The UK were proud pioneers of Open Banking. Launched in 2018, the government, regulator and industry-backed initiative was groundbreaking financial technology. Allowing approved 3rd parties to access financial information at the touch of a button it was truly revolutionary.

For consumers, it opened up access to new and existing products, like credit, debt advice or financial advice. For business and financial services, it enhanced competition, provided real-time data for informed decision making and provided a better user experience to engender customer loyalty.

In their Open Banking Impact Report (October 2023), Open Banking org reported that 1 in 9 Brits, or 11%, now use open banking services as open banking payments. There was further growth since the cut-off point for the report (June 2023), with 10.8m payments made in August 2023.

Open banking, while promising, has faced several challenges in gaining traction in the lending space. 

So what’s the problem?

A significant element is a need for more consumer awareness. Many consumers still need to learn about open banking and how it can benefit them in lending. They may be hesitant to adopt open banking solutions without a clear understanding of their advantages.

Legitimately or not, there's also inherent concerns about the security of sharing financial data through open banking platforms. Some may be apprehensive about sharing sensitive information with third-party providers, such as bank account details. Arguably consumers give far more personal data away when they sign up without a second thought to social media platforms.
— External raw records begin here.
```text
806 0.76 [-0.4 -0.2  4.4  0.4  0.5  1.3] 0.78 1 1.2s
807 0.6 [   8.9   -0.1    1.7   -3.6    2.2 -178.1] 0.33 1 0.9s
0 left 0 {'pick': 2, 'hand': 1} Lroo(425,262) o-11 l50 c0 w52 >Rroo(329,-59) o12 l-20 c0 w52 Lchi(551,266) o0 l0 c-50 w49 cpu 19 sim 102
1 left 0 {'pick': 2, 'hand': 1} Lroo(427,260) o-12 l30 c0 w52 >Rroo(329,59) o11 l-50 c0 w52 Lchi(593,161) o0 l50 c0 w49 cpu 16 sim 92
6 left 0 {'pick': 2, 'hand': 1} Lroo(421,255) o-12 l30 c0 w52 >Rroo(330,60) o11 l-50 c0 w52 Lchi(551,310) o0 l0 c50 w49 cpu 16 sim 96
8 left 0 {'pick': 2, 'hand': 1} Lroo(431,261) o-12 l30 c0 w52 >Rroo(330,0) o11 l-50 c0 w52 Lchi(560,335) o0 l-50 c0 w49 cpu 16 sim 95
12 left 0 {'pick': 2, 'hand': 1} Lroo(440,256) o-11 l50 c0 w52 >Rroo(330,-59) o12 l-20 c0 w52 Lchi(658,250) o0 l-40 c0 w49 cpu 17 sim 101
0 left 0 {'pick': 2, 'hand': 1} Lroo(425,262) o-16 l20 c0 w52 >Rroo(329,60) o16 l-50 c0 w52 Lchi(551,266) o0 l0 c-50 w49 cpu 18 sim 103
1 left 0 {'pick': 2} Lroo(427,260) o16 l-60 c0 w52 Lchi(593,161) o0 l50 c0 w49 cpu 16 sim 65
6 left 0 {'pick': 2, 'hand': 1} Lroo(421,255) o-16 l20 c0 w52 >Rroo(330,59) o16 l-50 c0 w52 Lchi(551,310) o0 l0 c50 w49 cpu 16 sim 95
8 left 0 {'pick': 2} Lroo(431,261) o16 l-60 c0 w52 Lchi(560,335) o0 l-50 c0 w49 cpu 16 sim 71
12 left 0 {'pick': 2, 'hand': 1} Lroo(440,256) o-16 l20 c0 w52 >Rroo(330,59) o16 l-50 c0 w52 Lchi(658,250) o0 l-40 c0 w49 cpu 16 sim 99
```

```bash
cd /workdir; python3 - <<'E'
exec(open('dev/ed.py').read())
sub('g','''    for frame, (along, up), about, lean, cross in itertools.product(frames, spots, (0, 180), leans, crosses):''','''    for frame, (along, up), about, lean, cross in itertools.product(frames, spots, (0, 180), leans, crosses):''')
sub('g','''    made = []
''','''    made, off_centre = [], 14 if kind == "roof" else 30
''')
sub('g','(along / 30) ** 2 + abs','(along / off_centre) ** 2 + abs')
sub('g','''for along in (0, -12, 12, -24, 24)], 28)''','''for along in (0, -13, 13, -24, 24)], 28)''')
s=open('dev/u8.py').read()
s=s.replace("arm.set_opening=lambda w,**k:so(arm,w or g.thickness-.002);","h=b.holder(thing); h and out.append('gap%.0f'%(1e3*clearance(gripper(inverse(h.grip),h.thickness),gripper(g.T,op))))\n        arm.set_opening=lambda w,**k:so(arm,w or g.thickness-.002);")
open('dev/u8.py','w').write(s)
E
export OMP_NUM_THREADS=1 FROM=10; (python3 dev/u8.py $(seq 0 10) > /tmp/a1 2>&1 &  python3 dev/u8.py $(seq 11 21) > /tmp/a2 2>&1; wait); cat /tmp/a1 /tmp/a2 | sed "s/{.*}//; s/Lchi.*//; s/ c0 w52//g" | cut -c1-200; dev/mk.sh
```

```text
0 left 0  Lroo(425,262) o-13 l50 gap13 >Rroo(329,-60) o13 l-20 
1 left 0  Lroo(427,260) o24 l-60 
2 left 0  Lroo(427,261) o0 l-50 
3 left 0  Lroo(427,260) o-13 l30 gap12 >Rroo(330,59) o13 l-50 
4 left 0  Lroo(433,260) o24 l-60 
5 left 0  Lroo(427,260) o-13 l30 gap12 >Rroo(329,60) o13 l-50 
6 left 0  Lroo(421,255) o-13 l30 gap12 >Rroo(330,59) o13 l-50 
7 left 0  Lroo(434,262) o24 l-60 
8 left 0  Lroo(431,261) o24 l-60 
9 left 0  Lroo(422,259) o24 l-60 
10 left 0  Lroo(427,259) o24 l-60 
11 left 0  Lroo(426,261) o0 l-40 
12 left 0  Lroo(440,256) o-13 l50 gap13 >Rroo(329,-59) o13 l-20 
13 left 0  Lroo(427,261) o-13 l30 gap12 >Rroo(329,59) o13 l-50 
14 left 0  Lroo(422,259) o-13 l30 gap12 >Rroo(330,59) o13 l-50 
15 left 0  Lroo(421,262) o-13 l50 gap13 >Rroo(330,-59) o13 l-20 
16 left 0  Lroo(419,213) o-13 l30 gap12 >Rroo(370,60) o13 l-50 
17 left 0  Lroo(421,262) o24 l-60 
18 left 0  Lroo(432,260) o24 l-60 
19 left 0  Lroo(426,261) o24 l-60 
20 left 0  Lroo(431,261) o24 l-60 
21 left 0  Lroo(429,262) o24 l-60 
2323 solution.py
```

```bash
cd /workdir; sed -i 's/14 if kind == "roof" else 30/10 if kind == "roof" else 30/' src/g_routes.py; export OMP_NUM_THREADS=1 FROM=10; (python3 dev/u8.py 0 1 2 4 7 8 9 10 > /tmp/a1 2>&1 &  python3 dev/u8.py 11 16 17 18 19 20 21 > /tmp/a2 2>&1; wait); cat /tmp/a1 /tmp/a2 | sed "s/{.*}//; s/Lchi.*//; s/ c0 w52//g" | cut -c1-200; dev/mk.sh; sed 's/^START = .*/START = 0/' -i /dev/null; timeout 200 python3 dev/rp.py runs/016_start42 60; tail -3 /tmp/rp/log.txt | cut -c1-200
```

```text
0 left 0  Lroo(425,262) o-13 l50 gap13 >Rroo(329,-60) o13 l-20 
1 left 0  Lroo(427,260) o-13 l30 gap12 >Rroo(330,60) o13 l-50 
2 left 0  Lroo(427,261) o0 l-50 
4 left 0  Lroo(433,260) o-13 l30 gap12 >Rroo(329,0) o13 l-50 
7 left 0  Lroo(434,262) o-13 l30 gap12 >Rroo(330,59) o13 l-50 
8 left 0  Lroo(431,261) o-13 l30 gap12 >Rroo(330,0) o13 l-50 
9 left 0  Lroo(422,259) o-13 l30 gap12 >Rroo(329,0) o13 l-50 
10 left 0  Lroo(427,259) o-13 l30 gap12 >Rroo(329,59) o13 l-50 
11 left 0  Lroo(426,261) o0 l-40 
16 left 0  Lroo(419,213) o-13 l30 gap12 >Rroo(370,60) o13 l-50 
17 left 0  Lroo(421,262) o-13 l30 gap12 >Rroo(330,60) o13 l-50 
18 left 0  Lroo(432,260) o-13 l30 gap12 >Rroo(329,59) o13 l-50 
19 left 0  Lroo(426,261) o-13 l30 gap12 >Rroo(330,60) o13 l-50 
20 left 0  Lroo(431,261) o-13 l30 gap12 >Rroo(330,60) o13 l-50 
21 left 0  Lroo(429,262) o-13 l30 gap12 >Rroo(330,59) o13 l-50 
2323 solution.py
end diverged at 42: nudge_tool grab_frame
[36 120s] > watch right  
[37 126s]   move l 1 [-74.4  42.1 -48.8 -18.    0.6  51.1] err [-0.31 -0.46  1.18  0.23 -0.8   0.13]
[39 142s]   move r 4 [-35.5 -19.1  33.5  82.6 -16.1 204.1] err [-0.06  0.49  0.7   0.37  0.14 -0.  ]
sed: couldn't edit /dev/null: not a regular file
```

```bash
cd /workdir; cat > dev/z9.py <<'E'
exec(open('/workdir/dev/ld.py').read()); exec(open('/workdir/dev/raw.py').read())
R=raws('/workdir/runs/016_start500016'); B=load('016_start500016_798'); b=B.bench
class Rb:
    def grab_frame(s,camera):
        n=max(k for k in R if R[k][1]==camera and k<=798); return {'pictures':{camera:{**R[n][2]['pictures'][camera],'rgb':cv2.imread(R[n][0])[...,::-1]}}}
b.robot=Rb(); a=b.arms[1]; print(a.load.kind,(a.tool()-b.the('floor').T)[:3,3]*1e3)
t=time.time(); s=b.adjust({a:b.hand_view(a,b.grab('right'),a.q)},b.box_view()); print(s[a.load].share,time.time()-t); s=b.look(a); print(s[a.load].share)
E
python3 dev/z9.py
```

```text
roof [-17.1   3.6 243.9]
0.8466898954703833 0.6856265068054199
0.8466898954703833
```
This security concern is less prevalent among the digitally savvy Gen Z consumer group. 

Embedding security

A broader education piece is needed here. Open Banking Limited (formerly the OBIE) was created by the Competition and Markets Authority (CMA) to deliver the security architecture to enable developers to harness technology. This makes it easy and safe for individuals and SMEs to share the financial information held by their banks with third parties.

With bank-level security at its heart, only FCA-regulated businesses can enrol in the open banking directory. Open Banking itself uses rigorously tested software and security systems (the Open Banking API security profile is based on Financial Grade API (FAPI) specifications). As more people adopt open banking and have positive experiences, we expect to see increased uptake and greater awareness of the inherent safety mechanisms built into it to protect their data.

Barriers to adoption

Regulatory frameworks surrounding open banking are still evolving. Compliance with these regulations can be complex and time-consuming for financial institutions and fintech companies, slowing the adoption of open banking solutions.

Financial institutions may struggle to integrate open banking technology into existing lending processes and systems. Legacy systems may not be designed to share real-time financial data securely.

However, despite these challenges, open banking is expected to explode in the UK lending market for several reasons:

Regulatory Support: The UK has been at the forefront of open banking initiatives, with regulations such as the Payment Services Directive 2 (PSD2) mandating banks to open up their APIs (Application Programming Interfaces) to third-party providers. This regulatory support creates an environment conducive to the growth of open banking solutions.

Innovation and Competition: Open banking encourages innovation and competition in the lending market by enabling fintech companies to develop new products and services tailored to consumer needs. This increased competition can drive down costs and improve the overall customer experience.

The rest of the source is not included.